Actually, he said, "I don't care what you do with your demonic guitar phallus, any Hassid worth his [something Hassidic?] will tell you that as long as it's through a sheet it's kosher."
"If people want to be hypersensitive, they can be hypersensitive," says Rolling Stone's Edwards. "Those trombones are phallic, too. What are you going to do?"
I am going to draw a distinction between artistic creativity and mere chance.

11 comments:

KCFleming said...

The media on Prince: "Am I seeing what I'm seeing?"

Satyr becomes satire.

ShadyCharacter said...

Actually, I thought it looked more like a "devil tail" like you might have with a halloween costume.

Bissage said...

Ann Althouse said: “It’s this playfulness of creating ambiguity in the midst of utter clarity that will go down in pop culture history.

Well, if Prince has seen farther than his fellow men, perhaps it is because he stood on the shoulders of that giant of spectacular ambiguity, the baton-twirling drum master Wilbur Duckworth.

Free Lunch said...

Shady-

Were you under the impression that devil tails weren't phallic?

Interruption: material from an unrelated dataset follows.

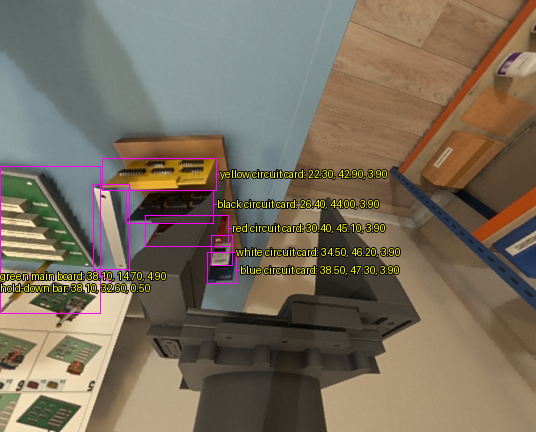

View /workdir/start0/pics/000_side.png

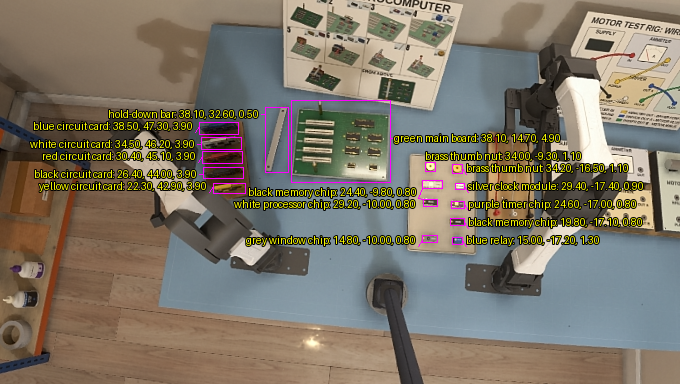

They just had enough ambiguity that allowed kids to weaR them, too.

sonicfrog said...

All Hail Prince! He is the heir-apparent to James Brown.

I was wondering if anyone would make a deal out of it. It has gotten a bit of buzz, but not much. Thing is, all the boomers out there who have ever been to any number of rock concerts have seen a guitarist in this pose time and time again. They're used to it. On stage it is as commonplace as the guitarist playing behind his or her back, or the drummer twirling the drumstick. My last band would have had us doing the thing if we had made a video for this song. I think we're all used to it. It's a part of lexicon of rock and roll. Of coarse I wouldn't be surprised if some feminist says we're sexist because we made a big deal of Janet Jackson’s boob-boo and not of Princes silhouette (baby you're much too fast).

When I watched the halftime show, I was more fascinated by the fact that he was playing the guitar in the rain in front of the largest audience in the world. Yes, the band was canned, but he was not (most live performances of this nature are - too time consuming to set up and sound check to get a good sound and you need to get on and off the stage with minimal set-up time). I called Cliffie my guitarist in San Diego to confirm. Now that everything is wireless there is little chance of a shock, but moisture could have caused a malfunction in either the guitar or mic and ruin the show. I'm sure they had the pre-recorded stuff on stand-by, and think they may have had to use it for the guitar toward the end of the show, as the volume had changed on the last song. Anyway, I admired and applaud Prince for going ahead and performing live in the rain.

BJK said...
This comment has been removed by a blog administrator.
Anonymous said...

I agree with Tom,
intentional &
planned.

Wishful thinking and ornreyness too,perhaps..

vbspurs said...

Actually, I thought it looked more like a "devil tail" like you might have with a halloween costume.

IIRC, in some world myth narratives, the Devil uses his tail as a second phallus.

So it all ties in, Shadycharacter. :)

Cheers,
Victoria

amba said...

Obviously, phallic, devil's-tail-phallic (quite beautiful!), and intentional.

I was more worried about what was that thing that the shadow was cast on. "Billowing sheet," OK. In your photos it looked like a giant brown paper bag.

For decades, the electric guitar, by nature, has been considered phallic. Oh, yeah. Less remarked on is the fact that if you sat in front of the speaker while a young man struck a chord you could feel a (close eyes, here goes) dildo of sound waves vibrating inside you.

- amba

Ann Althouse said...

Annie: LOL. I can name the concert where that effect was by far the strongest -- practically a sexual assault by vibration: Nine Inch Nails.

Unknown said...

So what are your thoughts on the 2018 silhouette during Justin's tribute to Prince? I have to say.... the 'weird meter' is off the charts. Might want to look that up.